People who participate in phase III trials may or may not have been treated previously. If they have been treated previously, their eligibility to participate in a specific trial may depend on the type and the amount of prior treatment they received. In most cases, an intervention will move into phase III testing only after it has shown promise in phase I and phase II trials.
Phase IV (also called phase 4). These trials further evaluate the effectiveness and long-term safety of drugs or other interventions. They usually take place after a drug or intervention has been approved by the FDA for standard use. Several hundred to several thousand people may take part in a phase IV trial. These trials are also known as post-marketing surveillance trials. They are generally sponsored by drug companies.
Sometimes clinical trial phases may be combined (e.g., phase I/II or phase II/III trials) to minimize the risks to participants and/or to allow faster development of a new intervention.
Although treatment trials are always assigned a phase, other clinical trials (e.g., screening, prevention, diagnostic, and quality-of-life trials) may not be labeled this way.”
Tumor Grade (from National Cancer Institute):
1. What is tumor grade?
Tumor grade is the description of a tumor based on how abnormal the tumor cells and the tumor tissue look under a microscope. It is an indicator of how quickly a tumor is likely to grow and spread. If the cells of the tumor and the organization of the tumor’s tissue are close to those of normal cells and tissue, the tumor is called “well-differentiated.” These tumors tend to grow and spread at a slower rate than tumors that are “undifferentiated” or “poorly differentiated,” which have abnormal-looking cells and may lack normal tissue structures. Based on these and other differences in microscopic appearance, doctors assign a numerical “grade” to most cancers. The factors used to determine tumor grade can vary between different types of cancer.
Tumor grade is not the same as the stage of a cancer. Cancer stage refers to the size and/or extent (reach) of the original (primary) tumor and whether or not cancer cells have spread in the body. Cancer stage is based on factors such as the location of the primary tumor, tumor size, regional lymph node involvement (the spread of cancer to nearby lymph nodes), and the number of tumors present. More information about staging is in the NCI fact sheet Cancer Staging.

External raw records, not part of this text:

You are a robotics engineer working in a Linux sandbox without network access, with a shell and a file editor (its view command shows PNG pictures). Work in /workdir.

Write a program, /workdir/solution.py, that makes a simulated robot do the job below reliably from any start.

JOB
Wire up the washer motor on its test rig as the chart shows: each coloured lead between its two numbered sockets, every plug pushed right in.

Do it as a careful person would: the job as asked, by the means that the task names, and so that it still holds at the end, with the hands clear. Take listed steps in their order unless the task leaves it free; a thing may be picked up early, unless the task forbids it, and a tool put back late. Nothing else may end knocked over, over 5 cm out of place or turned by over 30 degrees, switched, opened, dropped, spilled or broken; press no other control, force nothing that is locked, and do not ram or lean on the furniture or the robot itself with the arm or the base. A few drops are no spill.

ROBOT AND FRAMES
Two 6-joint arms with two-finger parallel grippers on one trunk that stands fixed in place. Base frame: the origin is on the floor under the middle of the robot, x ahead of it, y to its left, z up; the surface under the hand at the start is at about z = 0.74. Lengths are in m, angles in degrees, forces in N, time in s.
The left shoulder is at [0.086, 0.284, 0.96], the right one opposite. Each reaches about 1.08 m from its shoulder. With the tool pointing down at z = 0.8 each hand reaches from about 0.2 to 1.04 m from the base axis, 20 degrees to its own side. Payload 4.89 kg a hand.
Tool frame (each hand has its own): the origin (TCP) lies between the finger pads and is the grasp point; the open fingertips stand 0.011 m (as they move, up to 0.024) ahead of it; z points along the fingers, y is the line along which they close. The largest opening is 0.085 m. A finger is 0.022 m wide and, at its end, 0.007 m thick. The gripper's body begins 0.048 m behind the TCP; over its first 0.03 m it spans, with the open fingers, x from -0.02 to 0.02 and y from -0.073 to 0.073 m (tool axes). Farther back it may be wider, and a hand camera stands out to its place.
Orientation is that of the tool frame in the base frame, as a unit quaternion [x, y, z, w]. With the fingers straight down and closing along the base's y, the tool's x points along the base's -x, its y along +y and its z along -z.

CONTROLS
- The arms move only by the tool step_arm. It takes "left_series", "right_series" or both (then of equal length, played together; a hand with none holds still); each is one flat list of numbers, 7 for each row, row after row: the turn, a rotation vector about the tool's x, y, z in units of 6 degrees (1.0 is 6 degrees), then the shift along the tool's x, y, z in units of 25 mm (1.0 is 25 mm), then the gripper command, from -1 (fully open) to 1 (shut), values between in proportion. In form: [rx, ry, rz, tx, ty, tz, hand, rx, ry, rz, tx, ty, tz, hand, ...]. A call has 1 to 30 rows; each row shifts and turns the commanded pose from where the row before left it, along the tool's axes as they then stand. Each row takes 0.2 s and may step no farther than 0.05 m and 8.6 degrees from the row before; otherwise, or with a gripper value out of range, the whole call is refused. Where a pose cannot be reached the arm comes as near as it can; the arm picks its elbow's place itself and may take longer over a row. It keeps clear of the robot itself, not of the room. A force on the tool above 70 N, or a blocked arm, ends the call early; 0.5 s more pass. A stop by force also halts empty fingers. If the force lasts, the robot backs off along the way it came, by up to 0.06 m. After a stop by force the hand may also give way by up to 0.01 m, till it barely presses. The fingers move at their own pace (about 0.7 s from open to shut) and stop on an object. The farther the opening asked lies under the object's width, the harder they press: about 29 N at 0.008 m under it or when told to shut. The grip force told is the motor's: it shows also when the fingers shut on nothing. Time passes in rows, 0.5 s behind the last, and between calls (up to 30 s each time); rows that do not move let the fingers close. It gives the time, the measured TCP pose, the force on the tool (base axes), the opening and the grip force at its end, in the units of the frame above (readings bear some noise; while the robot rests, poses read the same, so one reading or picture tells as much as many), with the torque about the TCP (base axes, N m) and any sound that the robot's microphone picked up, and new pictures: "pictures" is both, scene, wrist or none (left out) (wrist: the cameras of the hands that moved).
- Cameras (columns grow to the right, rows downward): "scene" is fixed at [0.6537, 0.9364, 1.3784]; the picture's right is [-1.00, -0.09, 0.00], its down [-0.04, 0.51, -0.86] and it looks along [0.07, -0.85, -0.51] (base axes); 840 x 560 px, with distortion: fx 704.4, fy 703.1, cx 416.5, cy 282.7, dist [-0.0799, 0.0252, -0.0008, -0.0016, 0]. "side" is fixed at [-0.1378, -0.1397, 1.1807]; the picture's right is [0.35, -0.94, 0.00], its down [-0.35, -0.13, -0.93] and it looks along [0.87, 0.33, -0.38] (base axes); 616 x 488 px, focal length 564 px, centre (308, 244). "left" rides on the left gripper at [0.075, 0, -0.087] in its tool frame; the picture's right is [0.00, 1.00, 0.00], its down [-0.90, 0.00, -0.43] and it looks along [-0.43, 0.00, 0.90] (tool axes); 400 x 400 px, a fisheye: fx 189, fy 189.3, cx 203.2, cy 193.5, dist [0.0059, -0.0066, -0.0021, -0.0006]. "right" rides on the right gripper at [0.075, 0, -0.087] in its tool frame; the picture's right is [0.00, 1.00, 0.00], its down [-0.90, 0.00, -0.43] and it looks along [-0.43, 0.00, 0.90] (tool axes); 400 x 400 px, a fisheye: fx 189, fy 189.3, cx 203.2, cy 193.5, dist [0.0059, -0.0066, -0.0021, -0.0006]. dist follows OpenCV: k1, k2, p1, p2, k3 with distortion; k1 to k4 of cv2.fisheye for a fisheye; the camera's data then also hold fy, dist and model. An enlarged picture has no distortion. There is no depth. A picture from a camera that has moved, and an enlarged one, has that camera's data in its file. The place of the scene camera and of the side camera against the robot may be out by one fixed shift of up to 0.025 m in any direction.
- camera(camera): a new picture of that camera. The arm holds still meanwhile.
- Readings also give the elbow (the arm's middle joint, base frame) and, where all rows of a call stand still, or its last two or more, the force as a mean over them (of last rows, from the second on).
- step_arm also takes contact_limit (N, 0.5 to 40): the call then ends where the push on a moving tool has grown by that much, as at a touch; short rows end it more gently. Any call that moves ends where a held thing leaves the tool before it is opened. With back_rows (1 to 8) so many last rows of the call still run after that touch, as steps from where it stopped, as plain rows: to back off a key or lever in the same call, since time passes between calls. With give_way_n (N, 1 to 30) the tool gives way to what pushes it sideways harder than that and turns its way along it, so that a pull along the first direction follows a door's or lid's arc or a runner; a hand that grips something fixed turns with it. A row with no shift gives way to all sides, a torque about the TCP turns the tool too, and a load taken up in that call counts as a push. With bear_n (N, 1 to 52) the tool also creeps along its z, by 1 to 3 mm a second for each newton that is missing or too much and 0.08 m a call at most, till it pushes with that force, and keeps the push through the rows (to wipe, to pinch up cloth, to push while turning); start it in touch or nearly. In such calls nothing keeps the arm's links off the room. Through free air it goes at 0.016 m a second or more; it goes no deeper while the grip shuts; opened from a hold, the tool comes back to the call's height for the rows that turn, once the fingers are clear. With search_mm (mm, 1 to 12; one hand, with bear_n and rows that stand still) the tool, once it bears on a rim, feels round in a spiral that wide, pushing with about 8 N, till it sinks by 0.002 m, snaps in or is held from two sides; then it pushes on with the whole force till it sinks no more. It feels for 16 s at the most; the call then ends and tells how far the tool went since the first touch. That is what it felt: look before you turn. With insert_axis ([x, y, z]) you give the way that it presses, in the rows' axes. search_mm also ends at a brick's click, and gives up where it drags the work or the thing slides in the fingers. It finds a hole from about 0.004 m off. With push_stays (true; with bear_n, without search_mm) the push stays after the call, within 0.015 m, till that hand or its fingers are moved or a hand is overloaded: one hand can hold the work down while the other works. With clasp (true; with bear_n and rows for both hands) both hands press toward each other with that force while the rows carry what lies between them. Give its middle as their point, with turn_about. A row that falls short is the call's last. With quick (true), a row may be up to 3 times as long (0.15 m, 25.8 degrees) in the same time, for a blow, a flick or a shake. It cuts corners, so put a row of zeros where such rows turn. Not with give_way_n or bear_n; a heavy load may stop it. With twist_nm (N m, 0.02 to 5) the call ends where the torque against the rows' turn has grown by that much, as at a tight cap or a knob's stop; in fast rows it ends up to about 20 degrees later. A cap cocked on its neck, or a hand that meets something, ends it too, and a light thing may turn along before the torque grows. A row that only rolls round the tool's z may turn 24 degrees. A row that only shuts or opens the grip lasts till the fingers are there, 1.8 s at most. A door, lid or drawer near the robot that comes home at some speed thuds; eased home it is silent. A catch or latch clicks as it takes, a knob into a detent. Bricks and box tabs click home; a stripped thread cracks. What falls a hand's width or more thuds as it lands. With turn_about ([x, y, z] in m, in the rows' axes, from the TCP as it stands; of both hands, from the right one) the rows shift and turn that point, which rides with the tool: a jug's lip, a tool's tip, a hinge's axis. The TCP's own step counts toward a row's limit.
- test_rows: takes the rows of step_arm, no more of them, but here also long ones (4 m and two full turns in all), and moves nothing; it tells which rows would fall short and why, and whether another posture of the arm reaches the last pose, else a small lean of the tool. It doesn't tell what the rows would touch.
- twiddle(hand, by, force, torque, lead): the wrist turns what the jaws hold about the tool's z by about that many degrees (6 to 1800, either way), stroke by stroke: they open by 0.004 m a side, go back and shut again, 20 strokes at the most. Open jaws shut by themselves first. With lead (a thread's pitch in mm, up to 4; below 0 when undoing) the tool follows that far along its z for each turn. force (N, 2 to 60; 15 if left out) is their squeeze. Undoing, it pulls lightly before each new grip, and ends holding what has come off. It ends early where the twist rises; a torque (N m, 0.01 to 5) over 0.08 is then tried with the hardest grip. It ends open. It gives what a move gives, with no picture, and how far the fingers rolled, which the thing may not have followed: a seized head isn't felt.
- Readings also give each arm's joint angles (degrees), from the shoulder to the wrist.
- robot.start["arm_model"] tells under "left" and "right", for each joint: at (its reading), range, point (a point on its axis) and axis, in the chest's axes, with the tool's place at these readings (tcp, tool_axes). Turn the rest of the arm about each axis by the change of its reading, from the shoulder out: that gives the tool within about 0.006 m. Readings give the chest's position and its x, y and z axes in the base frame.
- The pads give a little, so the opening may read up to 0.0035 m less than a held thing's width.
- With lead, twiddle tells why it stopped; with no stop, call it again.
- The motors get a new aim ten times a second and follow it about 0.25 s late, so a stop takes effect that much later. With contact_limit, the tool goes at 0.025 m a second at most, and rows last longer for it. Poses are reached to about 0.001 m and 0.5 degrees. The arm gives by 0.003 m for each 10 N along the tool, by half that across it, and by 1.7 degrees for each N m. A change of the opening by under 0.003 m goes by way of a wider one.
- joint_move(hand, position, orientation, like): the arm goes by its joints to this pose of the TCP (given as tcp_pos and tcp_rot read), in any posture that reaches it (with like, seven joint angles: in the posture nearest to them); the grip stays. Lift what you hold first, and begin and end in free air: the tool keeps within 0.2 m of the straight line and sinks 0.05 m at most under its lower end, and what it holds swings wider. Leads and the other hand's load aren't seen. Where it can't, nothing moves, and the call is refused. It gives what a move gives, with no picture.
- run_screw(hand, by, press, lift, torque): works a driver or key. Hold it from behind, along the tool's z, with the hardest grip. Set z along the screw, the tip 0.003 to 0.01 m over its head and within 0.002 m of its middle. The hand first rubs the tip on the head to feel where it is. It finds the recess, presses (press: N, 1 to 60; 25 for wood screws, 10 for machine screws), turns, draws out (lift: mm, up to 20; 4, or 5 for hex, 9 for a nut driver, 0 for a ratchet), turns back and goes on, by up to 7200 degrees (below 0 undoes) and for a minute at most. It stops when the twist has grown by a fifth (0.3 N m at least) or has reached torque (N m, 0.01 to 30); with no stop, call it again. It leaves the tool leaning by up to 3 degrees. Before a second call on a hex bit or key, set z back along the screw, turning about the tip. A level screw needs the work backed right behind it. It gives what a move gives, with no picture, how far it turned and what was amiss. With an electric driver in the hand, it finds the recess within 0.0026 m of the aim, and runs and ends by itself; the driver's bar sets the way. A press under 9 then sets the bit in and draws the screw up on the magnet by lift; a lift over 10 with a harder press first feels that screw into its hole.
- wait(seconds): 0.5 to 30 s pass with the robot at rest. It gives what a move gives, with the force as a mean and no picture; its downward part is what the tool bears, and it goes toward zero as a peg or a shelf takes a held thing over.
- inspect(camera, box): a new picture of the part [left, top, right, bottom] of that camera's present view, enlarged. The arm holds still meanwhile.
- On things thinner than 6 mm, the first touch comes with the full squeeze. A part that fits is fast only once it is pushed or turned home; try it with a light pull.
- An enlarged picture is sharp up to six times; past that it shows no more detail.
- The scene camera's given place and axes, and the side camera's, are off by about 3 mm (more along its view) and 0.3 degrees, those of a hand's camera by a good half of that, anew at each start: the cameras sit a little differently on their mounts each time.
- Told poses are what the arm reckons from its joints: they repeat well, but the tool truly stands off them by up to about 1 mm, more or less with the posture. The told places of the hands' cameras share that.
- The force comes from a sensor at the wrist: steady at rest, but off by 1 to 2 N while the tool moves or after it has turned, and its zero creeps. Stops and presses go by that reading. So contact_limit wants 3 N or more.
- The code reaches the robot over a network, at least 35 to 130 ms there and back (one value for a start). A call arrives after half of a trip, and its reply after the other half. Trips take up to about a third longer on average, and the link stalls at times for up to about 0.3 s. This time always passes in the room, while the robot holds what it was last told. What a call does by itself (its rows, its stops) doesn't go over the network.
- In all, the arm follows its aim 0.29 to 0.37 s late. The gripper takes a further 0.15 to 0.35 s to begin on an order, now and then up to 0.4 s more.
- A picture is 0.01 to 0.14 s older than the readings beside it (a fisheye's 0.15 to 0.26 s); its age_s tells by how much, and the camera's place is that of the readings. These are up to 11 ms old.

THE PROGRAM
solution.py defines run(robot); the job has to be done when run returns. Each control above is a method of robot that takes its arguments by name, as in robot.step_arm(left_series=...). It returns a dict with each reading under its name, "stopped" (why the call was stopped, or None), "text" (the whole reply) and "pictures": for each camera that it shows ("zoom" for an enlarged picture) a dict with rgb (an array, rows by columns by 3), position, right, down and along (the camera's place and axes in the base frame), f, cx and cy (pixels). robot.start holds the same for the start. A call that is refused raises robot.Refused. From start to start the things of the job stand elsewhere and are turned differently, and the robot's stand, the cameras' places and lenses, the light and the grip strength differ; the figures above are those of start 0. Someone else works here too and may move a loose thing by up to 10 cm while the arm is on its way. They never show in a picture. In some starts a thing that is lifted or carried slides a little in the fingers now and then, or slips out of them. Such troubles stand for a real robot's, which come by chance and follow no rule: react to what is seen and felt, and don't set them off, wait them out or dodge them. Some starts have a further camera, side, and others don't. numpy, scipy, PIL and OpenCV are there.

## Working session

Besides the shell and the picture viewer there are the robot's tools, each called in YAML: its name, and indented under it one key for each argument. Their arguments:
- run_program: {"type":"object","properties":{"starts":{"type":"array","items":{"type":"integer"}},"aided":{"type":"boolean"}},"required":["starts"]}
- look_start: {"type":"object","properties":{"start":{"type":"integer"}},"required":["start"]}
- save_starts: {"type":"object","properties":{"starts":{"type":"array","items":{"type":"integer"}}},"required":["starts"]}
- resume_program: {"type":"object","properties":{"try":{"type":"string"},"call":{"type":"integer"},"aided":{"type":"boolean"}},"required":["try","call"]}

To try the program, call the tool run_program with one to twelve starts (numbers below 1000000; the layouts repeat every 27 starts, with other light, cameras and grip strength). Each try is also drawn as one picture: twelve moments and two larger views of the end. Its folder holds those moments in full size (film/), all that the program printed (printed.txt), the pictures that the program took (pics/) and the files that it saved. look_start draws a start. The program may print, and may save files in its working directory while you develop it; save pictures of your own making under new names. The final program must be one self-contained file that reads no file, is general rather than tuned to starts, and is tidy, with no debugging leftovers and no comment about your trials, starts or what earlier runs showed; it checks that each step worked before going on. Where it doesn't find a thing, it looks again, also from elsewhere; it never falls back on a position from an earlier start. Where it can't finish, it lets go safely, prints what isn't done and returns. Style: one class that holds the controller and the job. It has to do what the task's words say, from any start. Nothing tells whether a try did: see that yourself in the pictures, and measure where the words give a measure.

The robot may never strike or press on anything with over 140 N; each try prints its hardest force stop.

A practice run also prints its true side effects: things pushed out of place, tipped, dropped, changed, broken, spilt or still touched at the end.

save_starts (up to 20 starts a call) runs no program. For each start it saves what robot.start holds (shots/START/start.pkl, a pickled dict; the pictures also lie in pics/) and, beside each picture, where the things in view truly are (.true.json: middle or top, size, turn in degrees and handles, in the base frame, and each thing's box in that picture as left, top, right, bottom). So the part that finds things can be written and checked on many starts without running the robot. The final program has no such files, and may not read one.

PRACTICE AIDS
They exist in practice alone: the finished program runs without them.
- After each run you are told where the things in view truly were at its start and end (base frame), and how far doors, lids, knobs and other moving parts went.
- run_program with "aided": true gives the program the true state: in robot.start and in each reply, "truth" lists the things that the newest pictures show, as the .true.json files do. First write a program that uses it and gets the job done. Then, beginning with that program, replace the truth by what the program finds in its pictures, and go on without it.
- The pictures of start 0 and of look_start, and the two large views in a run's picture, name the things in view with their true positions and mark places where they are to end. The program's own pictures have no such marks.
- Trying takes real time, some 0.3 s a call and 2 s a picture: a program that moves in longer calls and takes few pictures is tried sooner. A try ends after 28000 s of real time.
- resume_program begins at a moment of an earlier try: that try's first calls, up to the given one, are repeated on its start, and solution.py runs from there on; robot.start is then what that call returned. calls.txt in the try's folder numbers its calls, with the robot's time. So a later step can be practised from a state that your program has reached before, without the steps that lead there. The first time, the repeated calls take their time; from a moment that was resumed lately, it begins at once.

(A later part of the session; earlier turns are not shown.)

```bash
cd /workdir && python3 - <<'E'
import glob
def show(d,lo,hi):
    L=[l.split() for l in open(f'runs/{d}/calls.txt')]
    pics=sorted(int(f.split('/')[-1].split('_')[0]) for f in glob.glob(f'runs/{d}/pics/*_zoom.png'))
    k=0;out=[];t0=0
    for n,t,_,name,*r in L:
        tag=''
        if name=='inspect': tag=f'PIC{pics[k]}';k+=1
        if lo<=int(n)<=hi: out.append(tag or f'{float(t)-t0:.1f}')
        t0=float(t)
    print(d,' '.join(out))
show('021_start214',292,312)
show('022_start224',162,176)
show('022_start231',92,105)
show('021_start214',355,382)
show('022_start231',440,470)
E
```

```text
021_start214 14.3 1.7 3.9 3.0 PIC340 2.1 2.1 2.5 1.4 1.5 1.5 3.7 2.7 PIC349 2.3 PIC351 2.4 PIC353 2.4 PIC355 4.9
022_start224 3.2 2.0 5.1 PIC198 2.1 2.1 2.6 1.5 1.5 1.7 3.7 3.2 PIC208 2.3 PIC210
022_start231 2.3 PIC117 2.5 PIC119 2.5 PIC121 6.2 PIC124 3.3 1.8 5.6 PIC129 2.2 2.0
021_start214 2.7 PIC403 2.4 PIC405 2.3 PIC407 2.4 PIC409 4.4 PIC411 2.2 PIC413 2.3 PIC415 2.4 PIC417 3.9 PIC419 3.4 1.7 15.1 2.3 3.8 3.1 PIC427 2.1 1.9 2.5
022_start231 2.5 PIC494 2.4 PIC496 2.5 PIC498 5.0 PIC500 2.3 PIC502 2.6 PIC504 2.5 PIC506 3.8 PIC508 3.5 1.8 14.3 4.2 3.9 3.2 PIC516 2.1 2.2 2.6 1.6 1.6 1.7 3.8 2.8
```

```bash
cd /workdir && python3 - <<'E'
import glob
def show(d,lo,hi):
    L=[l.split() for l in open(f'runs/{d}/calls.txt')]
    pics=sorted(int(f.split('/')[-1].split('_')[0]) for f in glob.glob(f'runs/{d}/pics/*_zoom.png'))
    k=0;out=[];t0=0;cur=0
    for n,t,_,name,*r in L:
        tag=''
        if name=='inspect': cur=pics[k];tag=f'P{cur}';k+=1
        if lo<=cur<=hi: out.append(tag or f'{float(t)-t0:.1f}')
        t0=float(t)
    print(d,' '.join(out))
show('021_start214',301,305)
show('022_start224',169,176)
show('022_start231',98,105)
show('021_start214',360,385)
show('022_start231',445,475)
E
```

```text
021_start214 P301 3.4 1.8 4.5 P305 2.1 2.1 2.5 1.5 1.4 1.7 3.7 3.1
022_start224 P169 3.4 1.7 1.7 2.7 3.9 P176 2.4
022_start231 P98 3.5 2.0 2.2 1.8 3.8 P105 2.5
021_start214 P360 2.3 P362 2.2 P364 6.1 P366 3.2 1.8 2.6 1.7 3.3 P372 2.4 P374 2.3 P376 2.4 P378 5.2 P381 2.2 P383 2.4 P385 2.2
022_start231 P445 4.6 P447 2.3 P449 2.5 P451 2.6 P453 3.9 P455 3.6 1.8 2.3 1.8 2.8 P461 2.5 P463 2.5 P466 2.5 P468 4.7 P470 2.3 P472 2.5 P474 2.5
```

2. How is tumor grade determined?
If a tumor is suspected to be malignant, a doctor removes all or part of it during a procedure called a biopsy. A pathologist (a doctor who identifies diseases by studying cells and tissues under a microscope) then examines the biopsied tissue to determine whether the tumor is benign or malignant. The pathologist also determines the tumor’s grade and identifies other characteristics of the tumor. The NCI fact sheet Pathology Reports describes the type of information that can be found in a pathologist’s report about the visual and microscopic examination of tissue removed during a biopsy or other surgery.
3. How are tumor grades classified?
Grading systems differ depending on the type of cancer. In general, tumors are graded as 1, 2, 3, or 4, depending on the amount of abnormality. In Grade 1 tumors, the tumor cells and the organization of the tumor tissue appear close to normal. These tumors tend to grow and spread slowly. In contrast, the cells and tissue of Grade 3 and Grade 4 tumors do not look like normal cells and tissue. Grade 3 and Grade 4 tumors tend to grow rapidly and spread faster than tumors with a lower grade.
If a grading system for a tumor type is not specified, the following system is generally used (1):
GX: Grade cannot be assessed (undetermined grade)
G1: Well differentiated (low grade)
G2: Moderately differentiated (intermediate grade)
G3: Poorly differentiated (high grade)
G4: Undifferentiated (high grade)
4. What are some of the cancer type-specific grading systems?
Breast and prostate cancers are the most common types of cancer that have their own grading systems.
5. How does tumor grade affect a patient’s treatment options?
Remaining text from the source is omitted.